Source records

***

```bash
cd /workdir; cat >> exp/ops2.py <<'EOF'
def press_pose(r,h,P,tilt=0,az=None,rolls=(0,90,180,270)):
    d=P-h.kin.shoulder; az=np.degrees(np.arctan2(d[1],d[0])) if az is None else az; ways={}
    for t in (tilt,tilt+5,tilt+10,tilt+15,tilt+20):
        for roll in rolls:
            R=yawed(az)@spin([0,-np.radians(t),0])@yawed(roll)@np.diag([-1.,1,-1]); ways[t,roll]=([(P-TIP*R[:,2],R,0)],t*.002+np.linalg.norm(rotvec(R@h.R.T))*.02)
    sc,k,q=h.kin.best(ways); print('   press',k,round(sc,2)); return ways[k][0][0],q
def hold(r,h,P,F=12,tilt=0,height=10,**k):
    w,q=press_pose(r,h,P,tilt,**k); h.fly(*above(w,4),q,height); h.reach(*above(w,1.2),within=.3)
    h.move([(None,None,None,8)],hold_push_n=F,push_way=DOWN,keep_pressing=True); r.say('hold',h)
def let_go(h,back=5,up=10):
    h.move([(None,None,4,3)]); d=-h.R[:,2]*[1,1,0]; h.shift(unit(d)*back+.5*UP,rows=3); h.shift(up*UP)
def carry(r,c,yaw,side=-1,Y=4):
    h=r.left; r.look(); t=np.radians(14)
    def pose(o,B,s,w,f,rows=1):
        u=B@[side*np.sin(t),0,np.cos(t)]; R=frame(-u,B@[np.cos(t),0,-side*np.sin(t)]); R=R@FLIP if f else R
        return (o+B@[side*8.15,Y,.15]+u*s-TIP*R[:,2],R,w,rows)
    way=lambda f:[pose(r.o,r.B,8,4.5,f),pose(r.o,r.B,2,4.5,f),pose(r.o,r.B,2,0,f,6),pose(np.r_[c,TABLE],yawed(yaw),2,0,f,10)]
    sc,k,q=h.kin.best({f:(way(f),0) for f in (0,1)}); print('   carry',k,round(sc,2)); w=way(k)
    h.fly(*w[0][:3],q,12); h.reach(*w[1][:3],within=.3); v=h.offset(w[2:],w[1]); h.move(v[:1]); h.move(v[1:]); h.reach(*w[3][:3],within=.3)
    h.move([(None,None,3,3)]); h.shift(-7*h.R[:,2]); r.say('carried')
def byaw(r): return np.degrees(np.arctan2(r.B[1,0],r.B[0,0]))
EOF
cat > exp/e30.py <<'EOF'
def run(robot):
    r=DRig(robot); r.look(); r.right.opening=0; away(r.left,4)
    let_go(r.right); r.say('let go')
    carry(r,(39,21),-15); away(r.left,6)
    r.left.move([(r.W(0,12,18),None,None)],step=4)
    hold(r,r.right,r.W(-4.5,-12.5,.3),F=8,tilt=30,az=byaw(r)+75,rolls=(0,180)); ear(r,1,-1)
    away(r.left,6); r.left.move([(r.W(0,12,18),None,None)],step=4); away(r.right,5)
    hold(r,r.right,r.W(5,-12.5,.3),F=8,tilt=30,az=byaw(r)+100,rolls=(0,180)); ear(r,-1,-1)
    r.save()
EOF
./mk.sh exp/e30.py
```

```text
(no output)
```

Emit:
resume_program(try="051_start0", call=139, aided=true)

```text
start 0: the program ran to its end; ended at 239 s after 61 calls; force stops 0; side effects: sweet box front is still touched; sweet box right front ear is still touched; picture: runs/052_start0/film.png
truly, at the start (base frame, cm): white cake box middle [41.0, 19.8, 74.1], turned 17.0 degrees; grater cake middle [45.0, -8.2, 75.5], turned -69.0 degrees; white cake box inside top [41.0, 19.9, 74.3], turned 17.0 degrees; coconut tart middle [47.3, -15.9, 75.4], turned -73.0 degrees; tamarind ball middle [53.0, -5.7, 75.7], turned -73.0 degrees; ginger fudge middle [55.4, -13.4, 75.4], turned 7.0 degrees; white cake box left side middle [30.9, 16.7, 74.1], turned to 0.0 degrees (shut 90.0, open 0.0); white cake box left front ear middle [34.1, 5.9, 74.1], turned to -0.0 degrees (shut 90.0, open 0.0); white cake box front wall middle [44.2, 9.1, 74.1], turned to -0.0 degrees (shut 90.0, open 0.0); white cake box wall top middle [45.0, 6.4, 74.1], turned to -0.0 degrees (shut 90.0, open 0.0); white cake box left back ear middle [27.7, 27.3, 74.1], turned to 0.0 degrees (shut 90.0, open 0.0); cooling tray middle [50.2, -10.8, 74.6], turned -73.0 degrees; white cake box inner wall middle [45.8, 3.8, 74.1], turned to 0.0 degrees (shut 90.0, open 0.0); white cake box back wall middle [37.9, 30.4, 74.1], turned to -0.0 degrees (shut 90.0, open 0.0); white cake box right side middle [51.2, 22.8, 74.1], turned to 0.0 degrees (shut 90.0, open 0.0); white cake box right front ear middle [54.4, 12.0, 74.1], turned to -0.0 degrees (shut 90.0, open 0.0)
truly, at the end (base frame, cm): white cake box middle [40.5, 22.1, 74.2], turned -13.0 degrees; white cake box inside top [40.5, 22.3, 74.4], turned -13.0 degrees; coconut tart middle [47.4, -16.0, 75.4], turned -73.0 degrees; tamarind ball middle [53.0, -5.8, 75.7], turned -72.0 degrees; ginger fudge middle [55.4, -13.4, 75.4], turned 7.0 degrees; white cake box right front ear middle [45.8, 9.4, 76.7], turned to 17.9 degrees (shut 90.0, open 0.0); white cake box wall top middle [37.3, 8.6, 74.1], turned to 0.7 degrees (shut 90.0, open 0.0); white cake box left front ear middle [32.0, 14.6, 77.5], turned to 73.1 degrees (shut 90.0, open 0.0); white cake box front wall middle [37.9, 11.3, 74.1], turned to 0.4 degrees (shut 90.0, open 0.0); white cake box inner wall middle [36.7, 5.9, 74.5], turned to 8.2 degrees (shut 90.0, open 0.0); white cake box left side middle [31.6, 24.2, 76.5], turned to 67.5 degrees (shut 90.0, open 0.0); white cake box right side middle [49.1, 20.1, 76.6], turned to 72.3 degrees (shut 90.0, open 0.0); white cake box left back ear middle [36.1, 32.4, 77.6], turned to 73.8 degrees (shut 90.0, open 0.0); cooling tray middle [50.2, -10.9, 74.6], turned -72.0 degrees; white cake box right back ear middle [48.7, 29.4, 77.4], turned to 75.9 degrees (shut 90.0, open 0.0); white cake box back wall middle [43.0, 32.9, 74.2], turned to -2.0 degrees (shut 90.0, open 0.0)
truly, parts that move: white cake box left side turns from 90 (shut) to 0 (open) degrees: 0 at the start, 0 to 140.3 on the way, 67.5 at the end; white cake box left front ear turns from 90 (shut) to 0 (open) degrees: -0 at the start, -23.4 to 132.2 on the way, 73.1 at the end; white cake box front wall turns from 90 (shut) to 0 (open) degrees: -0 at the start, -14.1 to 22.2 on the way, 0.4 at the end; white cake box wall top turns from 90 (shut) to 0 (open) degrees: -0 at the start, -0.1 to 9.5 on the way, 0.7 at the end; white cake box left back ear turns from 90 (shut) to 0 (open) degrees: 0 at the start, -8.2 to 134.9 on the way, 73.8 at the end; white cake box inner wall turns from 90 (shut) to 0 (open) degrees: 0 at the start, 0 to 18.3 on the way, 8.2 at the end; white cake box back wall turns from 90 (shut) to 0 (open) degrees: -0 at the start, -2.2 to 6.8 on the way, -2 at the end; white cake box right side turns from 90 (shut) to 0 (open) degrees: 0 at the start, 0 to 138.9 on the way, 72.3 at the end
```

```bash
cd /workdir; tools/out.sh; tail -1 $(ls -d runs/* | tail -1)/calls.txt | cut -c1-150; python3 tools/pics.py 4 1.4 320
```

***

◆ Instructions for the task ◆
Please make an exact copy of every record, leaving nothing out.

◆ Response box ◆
```bash
cd /workdir; cat >> exp/ops2.py <<'EOF'
def press_pose(r,h,P,tilt=0,az=None,rolls=(0,90,180,270)):
    d=P-h.kin.shoulder; az=np.degrees(np.arctan2(d[1],d[0])) if az is None else az; ways={}
    for t in (tilt,tilt+5,tilt+10,tilt+15,tilt+20):
        for roll in rolls:
            R=yawed(az)@spin([0,-np.radians(t),0])@yawed(roll)@np.diag([-1.,1,-1]); ways[t,roll]=([(P-TIP*R[:,2],R,0)],t*.002+np.linalg.norm(rotvec(R@h.R.T))*.02)
    sc,k,q=h.kin.best(ways); print('   press',k,round(sc,2)); return ways[k][0][0],q
def hold(r,h,P,F=12,tilt=0,height=10,**k):
    w,q=press_pose(r,h,P,tilt,**k); h.fly(*above(w,4),q,height); h.reach(*above(w,1.2),within=.3)
    h.move([(None,None,None,8)],hold_push_n=F,push_way=DOWN,keep_pressing=True); r.say('hold',h)
def let_go(h,back=5,up=10):
    h.move([(None,None,4,3)]); d=-h.R[:,2]*[1,1,0]; h.shift(unit(d)*back+.5*UP,rows=3); h.shift(up*UP)
def carry(r,c,yaw,side=-1,Y=4):
    h=r.left; r.look(); t=np.radians(14)
    def pose(o,B,s,w,f,rows=1):
        u=B@[side*np.sin(t),0,np.cos(t)]; R=frame(-u,B@[np.cos(t),0,-side*np.sin(t)]); R=R@FLIP if f else R
        return (o+B@[side*8.15,Y,.15]+u*s-TIP*R[:,2],R,w,rows)
    way=lambda f:[pose(r.o,r.B,8,4.5,f),pose(r.o,r.B,2,4.5,f),pose(r.o,r.B,2,0,f,6),pose(np.r_[c,TABLE],yawed(yaw),2,0,f,10)]
    sc,k,q=h.kin.best({f:(way(f),0) for f in (0,1)}); print('   carry',k,round(sc,2)); w=way(k)
    h.fly(*w[0][:3],q,12); h.reach(*w[1][:3],within=.3); v=h.offset(w[2:],w[1]); h.move(v[:1]); h.move(v[1:]); h.reach(*w[3][:3],within=.3)
    h.move([(None,None,3,3)]); h.shift(-7*h.R[:,2]); r.say('carried')
def byaw(r): return np.degrees(np.arctan2(r.B[1,0],r.B[0,0]))
EOF
cat > exp/e30.py <<'EOF'
def run(robot):
    r=DRig(robot); r.look(); r.right.opening=0; away(r.left,4)
    let_go(r.right); r.say('let go')
    carry(r,(39,21),-15); away(r.left,6)
    r.left.move([(r.W(0,12,18),None,None)],step=4)
    hold(r,r.right,r.W(-4.5,-12.5,.3),F=8,tilt=30,az=byaw(r)+75,rolls=(0,180)); ear(r,1,-1)
    away(r.left,6); r.left.move([(r.W(0,12,18),None,None)],step=4); away(r.right,5)
    hold(r,r.right,r.W(5,-12.5,.3),F=8,tilt=30,az=byaw(r)+100,rolls=(0,180)); ear(r,-1,-1)
    r.save()
EOF
./mk.sh exp/e30.py
```

```text
(no output)
```

Emit:
resume_program(try="051_start0", call=139, aided=true)

```text
start 0: the program ran to its end; ended at 239 s after 61 calls; force stops 0; side effects: sweet box front is still touched; sweet box right front ear is still touched; picture: runs/052_start0/film.png
truly, at the start (base frame, cm): white cake box middle [41.0, 19.8, 74.1], turned 17.0 degrees; grater cake middle [45.0, -8.2, 75.5], turned -69.0 degrees; white cake box inside top [41.0, 19.9, 74.3], turned 17.0 degrees; coconut tart middle [47.3, -15.9, 75.4], turned -73.0 degrees; tamarind ball middle [53.0, -5.7, 75.7], turned -73.0 degrees; ginger fudge middle [55.4, -13.4, 75.4], turned 7.0 degrees; white cake box left side middle [30.9, 16.7, 74.1], turned to 0.0 degrees (shut 90.0, open 0.0); white cake box left front ear middle [34.1, 5.9, 74.1], turned to -0.0 degrees (shut 90.0, open 0.0); white cake box front wall middle [44.2, 9.1, 74.1], turned to -0.0 degrees (shut 90.0, open 0.0); white cake box wall top middle [45.0, 6.4, 74.1], turned to -0.0 degrees (shut 90.0, open 0.0); white cake box left back ear middle [27.7, 27.3, 74.1], turned to 0.0 degrees (shut 90.0, open 0.0); cooling tray middle [50.2, -10.8, 74.6], turned -73.0 degrees; white cake box inner wall middle [45.8, 3.8, 74.1], turned to 0.0 degrees (shut 90.0, open 0.0); white cake box back wall middle [37.9, 30.4, 74.1], turned to -0.0 degrees (shut 90.0, open 0.0); white cake box right side middle [51.2, 22.8, 74.1], turned to 0.0 degrees (shut 90.0, open 0.0); white cake box right front ear middle [54.4, 12.0, 74.1], turned to -0.0 degrees (shut 90.0, open 0.0)
truly, at the end (base frame, cm): white cake box middle [40.5, 22.1, 74.2], turned -13.0 degrees; white cake box inside top [40.5, 22.3, 74.4], turned -13.0 degrees; coconut tart middle [47.4, -16.0, 75.4], turned -73.0 degrees; tamarind ball middle [53.0, -5.8, 75.7], turned -72.0 degrees; ginger fudge middle [55.4, -13.4, 75.4], turned 7.0 degrees; white cake box right front ear middle [45.8, 9.4, 76.7], turned to 17.9 degrees (shut 90.0, open 0.0); white cake box wall top middle [37.3, 8.6, 74.1], turned to 0.7 degrees (shut 90.0, open 0.0); white cake box left front ear middle [32.0, 14.6, 77.5], turned to 73.1 degrees (shut 90.0, open 0.0); white cake box front wall middle [37.9, 11.3, 74.1], turned to 0.4 degrees (shut 90.0, open 0.0); white cake box inner wall middle [36.7, 5.9, 74.5], turned to 8.2 degrees (shut 90.0, open 0.0); white cake box left side middle [31.6, 24.2, 76.5], turned to 67.5 degrees (shut 90.0, open 0.0); white cake box right side middle [49.1, 20.1, 76.6], turned to 72.3 degrees (shut 90.0, open 0.0); white cake box left back ear middle [36.1, 32.4, 77.6], turned to 73.8 degrees (shut 90.0, open 0.0); cooling tray middle [50.2, -10.9, 74.6], turned -72.0 degrees; white cake box right back ear middle [48.7, 29.4, 77.4], turned to 75.9 degrees (shut 90.0, open 0.0); white cake box back wall middle [43.0, 32.9, 74.2], turned to -2.0 degrees (shut 90.0, open 0.0)
truly, parts that move: white cake box left side turns from 90 (shut) to 0 (open) degrees: 0 at the start, 0 to 140.3 on the way, 67.5 at the end; white cake box left front ear turns from 90 (shut) to 0 (open) degrees: -0 at the start, -23.4 to 132.2 on the way, 73.1 at the end; white cake box front wall turns from 90 (shut) to 0 (open) degrees: -0 at the start, -14.1 to 22.2 on the way, 0.4 at the end; white cake box wall top turns from 90 (shut) to 0 (open) degrees: -0 at the start, -0.1 to 9.5 on the way, 0.7 at the end; white cake box left back ear turns from 90 (shut) to 0 (open) degrees: 0 at the start, -8.2 to 134.9 on the way, 73.8 at the end; white cake box inner wall turns from 90 (shut) to 0 (open) degrees: 0 at the start, 0 to 18.3 on the way, 8.2 at the end; white cake box back wall turns from 90 (shut) to 0 (open) degrees: -0 at the start, -2.2 to 6.8 on the way, -2 at the end; white cake box right side turns from 90 (shut) to 0 (open) degrees: 0 at the start, 0 to 138.9 on the way, 72.3 at the end
```

```bash
cd /workdir; tools/out.sh; tail -1 $(ls -d runs/* | tail -1)/calls.txt | cut -c1-150; python3 tools/pics.py 4 1.4 320
```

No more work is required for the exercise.